One example of this is found in his novel Sylvie and Bruno Concluded, in which Carroll has an old professor speak of the remarkable lack of inspired art and literature to be found in any of the great universities: “All the original genius … by which our fore-fathers have so advanced human knowledge, must slowly but surely wither away, and give place to a system of Cookery, in which the human mind is a sausage, and all we ask is, how much indigestible stuff can be crammed into it!”

A SOCRATIC CAT The Cheshire Cat’s mythological identity as the Sphinx is intertwined with its identity on the philosophical level as SOCRATES (469–399 BC). Certainly, the riddling Sphinx had something in common with that ever-questioning philosophical gadfly. Then, too, the Sphinx is linked to the oracle of Delphi through the legend of Oedipus, while Socrates is linked to the oracle through Pythia’s proclamation “Socrates is the wisest of mortal men.”

Socrates gained this reputation by questioning everyone and everything. The Cheshire Cat has a similarly inquiring nature. Socrates proudly described himself as a gadfly provoking the Athenian state—like a lazy horse—into action. In this he is comparable to the Cheshire Cat, whose floating head in the royal garden provokes everybody—including the King and Queen of Hearts as the heads of state. Socrates was sentenced to be executed, and so is the Cheshire Cat.

Described by Plato as “homely, with a snub nose and protruding eyes,” Socrates might easily be said to resemble the Cheshire Cat. However, Carroll most closely links the Cheshire Cat to Socrates through his discussion with Alice about the nature of madness and dreams. This discussion is derived from Plato’s Socratic dialogue Theaetetus.

Socrates: Was he a philosopher, or did he just dream he was one?
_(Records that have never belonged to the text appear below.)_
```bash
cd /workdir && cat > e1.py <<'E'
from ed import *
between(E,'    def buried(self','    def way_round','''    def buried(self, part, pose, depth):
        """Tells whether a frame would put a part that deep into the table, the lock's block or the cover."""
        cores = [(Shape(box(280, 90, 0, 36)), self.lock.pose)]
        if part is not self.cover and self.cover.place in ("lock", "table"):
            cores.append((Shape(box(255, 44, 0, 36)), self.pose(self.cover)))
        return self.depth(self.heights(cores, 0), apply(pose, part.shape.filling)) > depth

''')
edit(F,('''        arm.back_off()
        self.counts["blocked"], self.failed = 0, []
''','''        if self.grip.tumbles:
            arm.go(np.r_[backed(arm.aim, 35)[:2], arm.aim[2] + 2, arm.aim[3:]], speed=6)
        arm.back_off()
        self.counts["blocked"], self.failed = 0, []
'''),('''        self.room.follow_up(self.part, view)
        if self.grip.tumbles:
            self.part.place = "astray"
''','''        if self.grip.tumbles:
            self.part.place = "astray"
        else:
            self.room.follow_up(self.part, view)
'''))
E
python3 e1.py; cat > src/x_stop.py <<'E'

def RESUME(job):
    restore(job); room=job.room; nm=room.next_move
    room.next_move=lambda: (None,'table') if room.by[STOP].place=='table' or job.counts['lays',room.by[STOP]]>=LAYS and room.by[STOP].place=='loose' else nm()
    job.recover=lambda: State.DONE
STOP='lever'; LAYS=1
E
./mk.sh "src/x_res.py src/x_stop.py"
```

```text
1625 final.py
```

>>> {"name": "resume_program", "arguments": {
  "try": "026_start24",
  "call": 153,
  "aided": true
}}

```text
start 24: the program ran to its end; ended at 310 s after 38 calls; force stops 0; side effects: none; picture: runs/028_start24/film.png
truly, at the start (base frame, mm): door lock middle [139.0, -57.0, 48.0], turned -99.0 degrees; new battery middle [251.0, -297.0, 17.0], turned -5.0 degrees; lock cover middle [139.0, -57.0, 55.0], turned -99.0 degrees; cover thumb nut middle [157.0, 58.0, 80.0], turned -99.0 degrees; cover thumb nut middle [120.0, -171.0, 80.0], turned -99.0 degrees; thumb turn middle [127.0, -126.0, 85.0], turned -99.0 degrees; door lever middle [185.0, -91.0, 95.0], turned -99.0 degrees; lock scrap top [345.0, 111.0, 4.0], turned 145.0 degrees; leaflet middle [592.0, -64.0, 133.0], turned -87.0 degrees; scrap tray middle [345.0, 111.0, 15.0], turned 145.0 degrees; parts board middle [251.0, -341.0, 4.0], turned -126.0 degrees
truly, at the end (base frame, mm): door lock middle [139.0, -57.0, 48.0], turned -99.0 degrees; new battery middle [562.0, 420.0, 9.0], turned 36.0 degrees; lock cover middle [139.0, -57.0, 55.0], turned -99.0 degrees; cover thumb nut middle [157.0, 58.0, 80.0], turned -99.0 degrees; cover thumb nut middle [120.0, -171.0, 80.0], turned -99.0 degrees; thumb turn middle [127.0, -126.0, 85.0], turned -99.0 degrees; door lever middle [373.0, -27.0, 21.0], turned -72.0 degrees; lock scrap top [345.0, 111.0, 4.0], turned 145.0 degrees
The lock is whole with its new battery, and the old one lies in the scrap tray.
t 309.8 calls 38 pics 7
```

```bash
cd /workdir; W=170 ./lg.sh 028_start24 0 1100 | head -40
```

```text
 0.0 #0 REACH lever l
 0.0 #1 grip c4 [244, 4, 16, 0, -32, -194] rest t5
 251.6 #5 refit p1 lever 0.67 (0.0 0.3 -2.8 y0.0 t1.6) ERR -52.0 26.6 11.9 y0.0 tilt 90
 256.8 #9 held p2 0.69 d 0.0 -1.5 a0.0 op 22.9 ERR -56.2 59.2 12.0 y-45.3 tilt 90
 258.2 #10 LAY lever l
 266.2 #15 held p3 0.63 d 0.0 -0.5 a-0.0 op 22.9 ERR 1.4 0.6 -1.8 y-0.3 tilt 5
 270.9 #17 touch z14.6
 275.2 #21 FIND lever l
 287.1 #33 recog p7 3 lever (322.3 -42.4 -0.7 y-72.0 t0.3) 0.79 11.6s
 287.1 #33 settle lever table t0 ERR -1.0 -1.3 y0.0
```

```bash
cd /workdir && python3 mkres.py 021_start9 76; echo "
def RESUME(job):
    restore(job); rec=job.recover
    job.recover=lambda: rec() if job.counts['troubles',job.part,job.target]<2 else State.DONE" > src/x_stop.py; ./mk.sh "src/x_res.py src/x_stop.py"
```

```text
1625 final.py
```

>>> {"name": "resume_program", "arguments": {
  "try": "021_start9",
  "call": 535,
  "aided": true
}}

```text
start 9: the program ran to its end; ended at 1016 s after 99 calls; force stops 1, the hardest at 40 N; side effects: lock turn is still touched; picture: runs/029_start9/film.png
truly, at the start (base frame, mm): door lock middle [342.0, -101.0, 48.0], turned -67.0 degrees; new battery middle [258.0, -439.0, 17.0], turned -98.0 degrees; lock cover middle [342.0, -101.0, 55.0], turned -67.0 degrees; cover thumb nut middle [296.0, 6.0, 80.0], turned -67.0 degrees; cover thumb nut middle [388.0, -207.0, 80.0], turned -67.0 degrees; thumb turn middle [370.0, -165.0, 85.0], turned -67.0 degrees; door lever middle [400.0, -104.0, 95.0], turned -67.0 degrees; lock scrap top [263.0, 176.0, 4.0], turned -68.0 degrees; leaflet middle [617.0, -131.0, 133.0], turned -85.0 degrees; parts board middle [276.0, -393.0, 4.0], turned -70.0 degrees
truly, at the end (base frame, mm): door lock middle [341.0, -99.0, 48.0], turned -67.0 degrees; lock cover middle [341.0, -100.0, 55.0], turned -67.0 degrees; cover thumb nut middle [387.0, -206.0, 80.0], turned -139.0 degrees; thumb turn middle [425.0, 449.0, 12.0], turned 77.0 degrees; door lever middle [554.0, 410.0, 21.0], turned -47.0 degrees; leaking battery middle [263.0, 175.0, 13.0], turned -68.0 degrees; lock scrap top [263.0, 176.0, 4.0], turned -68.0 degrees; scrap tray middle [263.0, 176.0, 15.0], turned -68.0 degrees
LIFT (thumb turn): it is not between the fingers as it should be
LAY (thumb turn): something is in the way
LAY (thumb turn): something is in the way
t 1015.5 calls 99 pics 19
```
In this dialogue, Socrates asks: “How can you determine whether at this moment we are sleeping, and all our thoughts are a dream; or whether we are awake, and talking to one another in the waking state?” It seems that the Cheshire Cat is the only creature to understand that Wonderland is a dream world and that madness is related to the dreaming and waking states of consciousness: “We’re all mad here.”

Furthermore, the Cheshire Cat’s argument that dogs are sane and cats insane is resonant of another Socratic dialogue, in which Socrates presents an equally absurd logical fallacy that “proves” Euthydemus’s father is a dog. And in yet another dialogue, Phaedrus, Socrates—like the Cheshire Cat—establishes himself as an authority on insanity in a discussion of the idea of “divine madness” as the source of inspiration for poetry, prophecy, love and philosophy.

In Wonderland, the Cheshire Cat gives Alice her choice of madnesses at this fork in the road: one path supposedly leading to the March Hare and the other to the Mad Hatter. This proves to be no choice at all. Fate has decided otherwise, and despite choosing one, she discovers herself in the company of both.